Business Brains

Some cool 2011 startups, and what they're disrupting

Posting in Design

New business ideas that emerged in 2011, promising to disrupt everything from fitness to design to education.

Thanks in large part to technology, business ideas are only limited by their creators' imaginations, and the past year saw its share of interesting startups. Many may eventually fail, others will be bought up by larger companies, and some may even become the next Microsoft or Berkshire-Hathaway. But part of business success is failure, and having the boldness to move on to the next experiment. In the process, entire industries, saddled by expensive or moribund "always-done-it-this-way" approaches, are disrupted.

Courtney Boyd Myers of The Next Web just published a list of New York's most interesting startups for 2011, and what they're doing that's so unique:

Fitocracy: An online game users play to improve their fitness. While playing, they can track their progress, compete against friends, and get real results in physical fitness.  It is estimated that the site has 100,000 members, and "has passed 1,000,000 logged workouts on its platform." Industry being disrupted: gyms and health clubs.

Memberly: A platform that helps individuals and small businesses run their own subscription programs, such as ‘of-the-month’ clubs or quarterly art projects. Industry being disrupted: retail.

Shelby.tv: A platform that helps users discover videos posted on Twitter and Facebook. "This year, Shelby released its first iPad and iPhone app, raised $1.5 million and grew from 2 to 9 employees." Industry being disrupted: social networking (yes, even they are ripe for disruption).

Skillshare: Community marketplace that enables users to learn anything from anyone, thereby democratizing learning. "This past year, Skillshare racked up 15,000 hours of teaching on its platform. Today, the number of students in the Skillshare community equals the size of New York University." Industry being disrupted: education.

Codecademy: Online resource to learn about software programming. “I think education is finally having its moment,” says co-founder Zachary Sims. Industry being disrupted: education.

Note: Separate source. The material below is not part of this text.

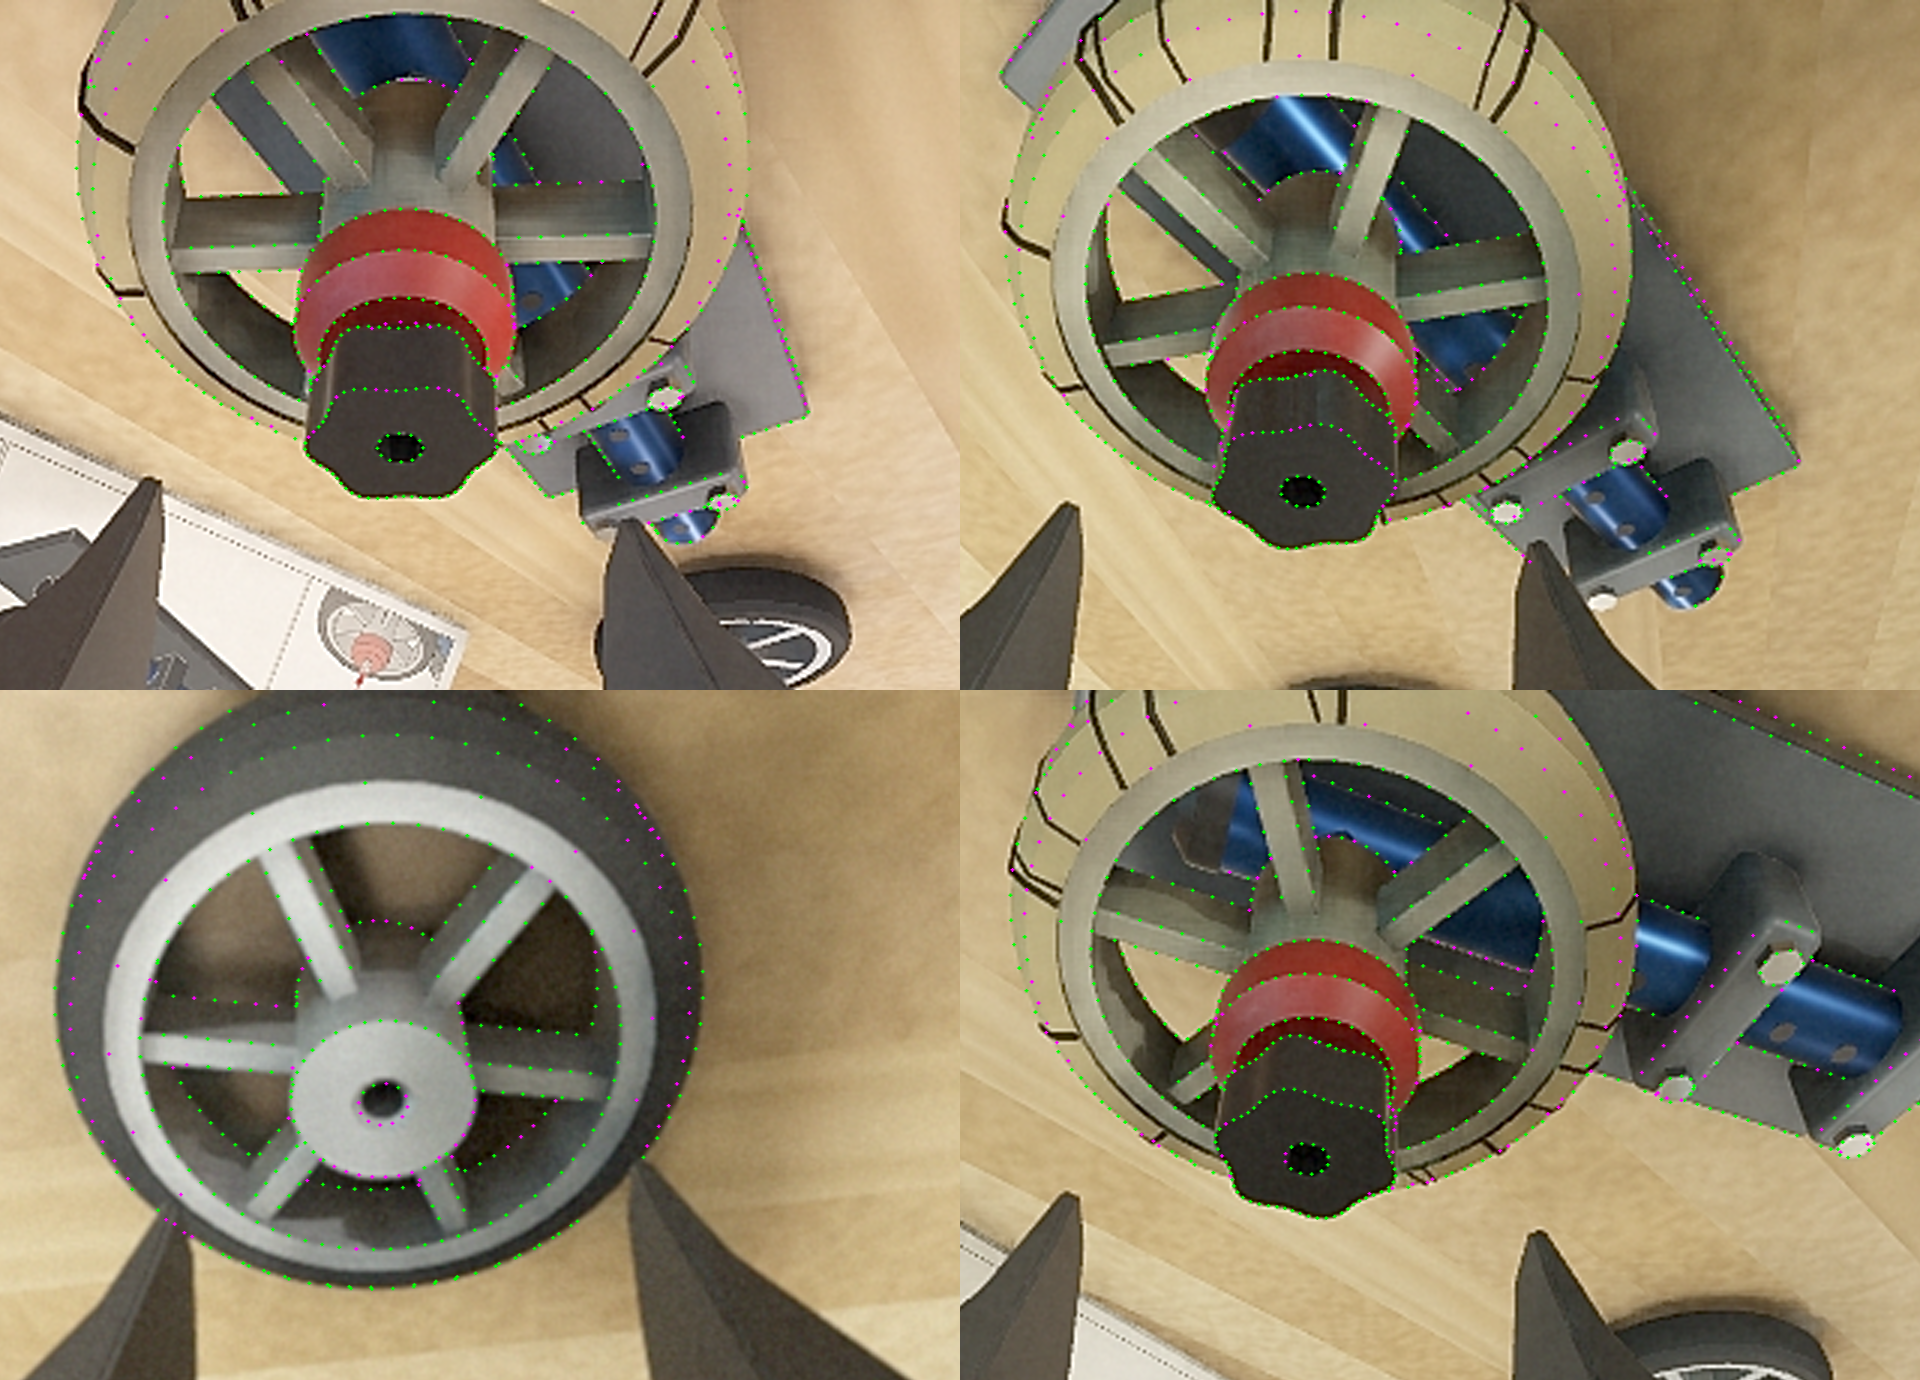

General Assembly: A "coworking space" at 902 Broadway in Manhattan, encompassing 20,000 square feet. "The campus, which opened in January 2011, was immediately booked to its 100-seat capacity. It now has 350 members, representing 100+ early-stage startups, selected through an application and interview process." Industry being disrupted: commercial real estate rental.

Goodsie: Build a branded storefront on the web within minutes. $15 a month subscription fee. "Today, Goodsie has 1,000 active, paying sellers, and is growing 20% month-over-month." Industries being disrupted: e-commerce and retail.

Fab.com: Online design resource with a live social feed. Free membership by invitation. "Today we’re 140 people worldwide, we’ve sold 700,000 products, and we’re making 1.5 million members smile each day by providing them with fun, witty and affordable daily design inspirations." Industry being disrupted: design firms.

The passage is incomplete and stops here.